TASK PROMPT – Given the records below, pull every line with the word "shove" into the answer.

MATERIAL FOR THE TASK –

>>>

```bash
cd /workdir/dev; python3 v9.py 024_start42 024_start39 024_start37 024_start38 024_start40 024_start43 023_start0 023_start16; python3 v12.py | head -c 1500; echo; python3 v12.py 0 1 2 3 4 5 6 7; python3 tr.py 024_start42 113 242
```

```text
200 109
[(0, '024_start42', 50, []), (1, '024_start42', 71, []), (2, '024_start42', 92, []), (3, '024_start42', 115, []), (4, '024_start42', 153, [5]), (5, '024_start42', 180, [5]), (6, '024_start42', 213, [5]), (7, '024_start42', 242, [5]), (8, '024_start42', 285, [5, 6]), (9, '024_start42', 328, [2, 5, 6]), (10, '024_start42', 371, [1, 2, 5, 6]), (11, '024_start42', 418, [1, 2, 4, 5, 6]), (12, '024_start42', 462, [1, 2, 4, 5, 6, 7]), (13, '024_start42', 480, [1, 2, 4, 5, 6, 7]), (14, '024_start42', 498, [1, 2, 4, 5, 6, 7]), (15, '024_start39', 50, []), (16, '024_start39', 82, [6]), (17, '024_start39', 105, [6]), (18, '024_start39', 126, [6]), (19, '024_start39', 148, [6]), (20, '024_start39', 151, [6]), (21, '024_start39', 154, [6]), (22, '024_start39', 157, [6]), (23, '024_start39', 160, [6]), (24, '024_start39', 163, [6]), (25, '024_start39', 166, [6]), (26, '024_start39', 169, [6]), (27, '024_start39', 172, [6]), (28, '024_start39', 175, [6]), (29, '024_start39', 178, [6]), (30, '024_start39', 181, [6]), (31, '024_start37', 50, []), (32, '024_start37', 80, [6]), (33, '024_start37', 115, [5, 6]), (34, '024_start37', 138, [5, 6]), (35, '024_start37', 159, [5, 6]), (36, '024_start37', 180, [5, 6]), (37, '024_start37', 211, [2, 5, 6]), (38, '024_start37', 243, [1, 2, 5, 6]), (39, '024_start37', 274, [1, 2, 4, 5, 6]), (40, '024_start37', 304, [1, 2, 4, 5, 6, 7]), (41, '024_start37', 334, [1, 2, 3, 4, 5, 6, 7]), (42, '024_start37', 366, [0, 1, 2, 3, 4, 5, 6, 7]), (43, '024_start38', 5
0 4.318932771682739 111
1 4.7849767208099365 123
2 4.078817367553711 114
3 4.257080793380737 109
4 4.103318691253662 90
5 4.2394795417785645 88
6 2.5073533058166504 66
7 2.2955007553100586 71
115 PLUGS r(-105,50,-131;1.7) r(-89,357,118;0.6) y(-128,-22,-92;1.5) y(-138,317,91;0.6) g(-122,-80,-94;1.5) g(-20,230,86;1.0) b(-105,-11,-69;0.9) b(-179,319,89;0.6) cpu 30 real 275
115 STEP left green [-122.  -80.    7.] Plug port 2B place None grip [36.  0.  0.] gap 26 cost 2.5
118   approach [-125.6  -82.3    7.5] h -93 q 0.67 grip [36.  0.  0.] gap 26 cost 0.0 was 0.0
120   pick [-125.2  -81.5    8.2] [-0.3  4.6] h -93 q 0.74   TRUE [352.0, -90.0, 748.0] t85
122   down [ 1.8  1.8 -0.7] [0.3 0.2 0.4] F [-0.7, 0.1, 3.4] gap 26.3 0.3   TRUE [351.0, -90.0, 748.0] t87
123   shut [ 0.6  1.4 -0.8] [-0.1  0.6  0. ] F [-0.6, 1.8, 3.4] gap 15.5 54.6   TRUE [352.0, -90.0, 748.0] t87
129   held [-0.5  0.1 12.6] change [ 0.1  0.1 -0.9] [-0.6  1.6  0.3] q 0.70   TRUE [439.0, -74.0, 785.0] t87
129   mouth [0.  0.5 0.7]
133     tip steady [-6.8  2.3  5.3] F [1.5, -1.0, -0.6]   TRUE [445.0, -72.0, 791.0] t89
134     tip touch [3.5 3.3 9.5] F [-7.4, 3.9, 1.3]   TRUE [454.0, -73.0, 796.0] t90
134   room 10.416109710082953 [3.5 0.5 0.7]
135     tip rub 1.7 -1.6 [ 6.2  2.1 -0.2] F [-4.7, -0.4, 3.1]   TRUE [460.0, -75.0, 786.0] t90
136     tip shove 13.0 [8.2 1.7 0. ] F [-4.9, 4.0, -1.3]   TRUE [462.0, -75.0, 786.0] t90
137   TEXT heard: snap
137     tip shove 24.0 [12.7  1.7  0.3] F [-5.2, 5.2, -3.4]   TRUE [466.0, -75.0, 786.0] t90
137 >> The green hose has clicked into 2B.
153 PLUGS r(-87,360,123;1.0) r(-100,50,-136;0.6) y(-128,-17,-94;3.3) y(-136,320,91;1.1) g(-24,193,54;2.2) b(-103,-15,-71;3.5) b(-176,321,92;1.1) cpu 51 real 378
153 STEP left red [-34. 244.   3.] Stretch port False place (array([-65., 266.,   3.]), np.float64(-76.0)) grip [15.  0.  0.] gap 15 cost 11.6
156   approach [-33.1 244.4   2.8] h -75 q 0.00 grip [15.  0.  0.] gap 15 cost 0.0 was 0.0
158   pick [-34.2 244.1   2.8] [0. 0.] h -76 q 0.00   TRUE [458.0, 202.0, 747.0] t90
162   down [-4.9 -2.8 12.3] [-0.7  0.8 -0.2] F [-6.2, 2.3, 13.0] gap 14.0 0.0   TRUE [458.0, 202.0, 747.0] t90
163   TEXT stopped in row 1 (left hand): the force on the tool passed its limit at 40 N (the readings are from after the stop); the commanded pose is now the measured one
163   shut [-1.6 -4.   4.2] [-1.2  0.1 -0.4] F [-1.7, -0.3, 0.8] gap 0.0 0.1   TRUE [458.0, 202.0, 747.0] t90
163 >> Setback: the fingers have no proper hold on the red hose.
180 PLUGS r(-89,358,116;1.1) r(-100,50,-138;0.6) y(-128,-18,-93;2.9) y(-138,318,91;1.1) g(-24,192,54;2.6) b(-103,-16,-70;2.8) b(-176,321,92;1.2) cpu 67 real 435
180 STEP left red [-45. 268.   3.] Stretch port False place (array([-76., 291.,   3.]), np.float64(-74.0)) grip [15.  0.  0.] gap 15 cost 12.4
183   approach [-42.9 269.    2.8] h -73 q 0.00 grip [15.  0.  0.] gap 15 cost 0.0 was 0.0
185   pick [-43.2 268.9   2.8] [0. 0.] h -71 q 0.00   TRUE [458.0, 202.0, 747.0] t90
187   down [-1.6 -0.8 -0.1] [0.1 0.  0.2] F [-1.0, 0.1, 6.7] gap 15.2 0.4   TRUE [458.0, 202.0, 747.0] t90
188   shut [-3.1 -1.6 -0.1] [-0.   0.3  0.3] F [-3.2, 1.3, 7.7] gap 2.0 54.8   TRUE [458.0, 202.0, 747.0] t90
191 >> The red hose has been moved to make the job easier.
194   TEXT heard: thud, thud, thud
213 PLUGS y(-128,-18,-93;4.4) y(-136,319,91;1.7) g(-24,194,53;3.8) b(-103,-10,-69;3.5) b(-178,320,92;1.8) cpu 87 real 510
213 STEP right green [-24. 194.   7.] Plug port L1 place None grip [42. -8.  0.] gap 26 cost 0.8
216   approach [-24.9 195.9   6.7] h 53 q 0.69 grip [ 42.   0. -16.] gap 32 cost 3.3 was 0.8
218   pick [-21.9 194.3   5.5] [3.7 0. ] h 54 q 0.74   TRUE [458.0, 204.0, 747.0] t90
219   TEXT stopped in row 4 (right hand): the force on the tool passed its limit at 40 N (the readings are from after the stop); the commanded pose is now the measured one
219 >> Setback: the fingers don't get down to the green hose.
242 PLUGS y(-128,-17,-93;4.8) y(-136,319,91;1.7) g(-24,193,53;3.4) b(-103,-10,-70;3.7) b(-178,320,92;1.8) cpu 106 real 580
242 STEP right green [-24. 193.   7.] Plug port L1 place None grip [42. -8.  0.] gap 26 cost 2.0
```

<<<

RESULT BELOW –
136     tip shove 13.0 [8.2 1.7 0. ] F [-4.9, 4.0, -1.3]   TRUE [462.0, -75.0, 786.0] t90
137     tip shove 24.0 [12.7  1.7  0.3] F [-5.2, 5.2, -3.4]   TRUE [466.0, -75.0, 786.0] t90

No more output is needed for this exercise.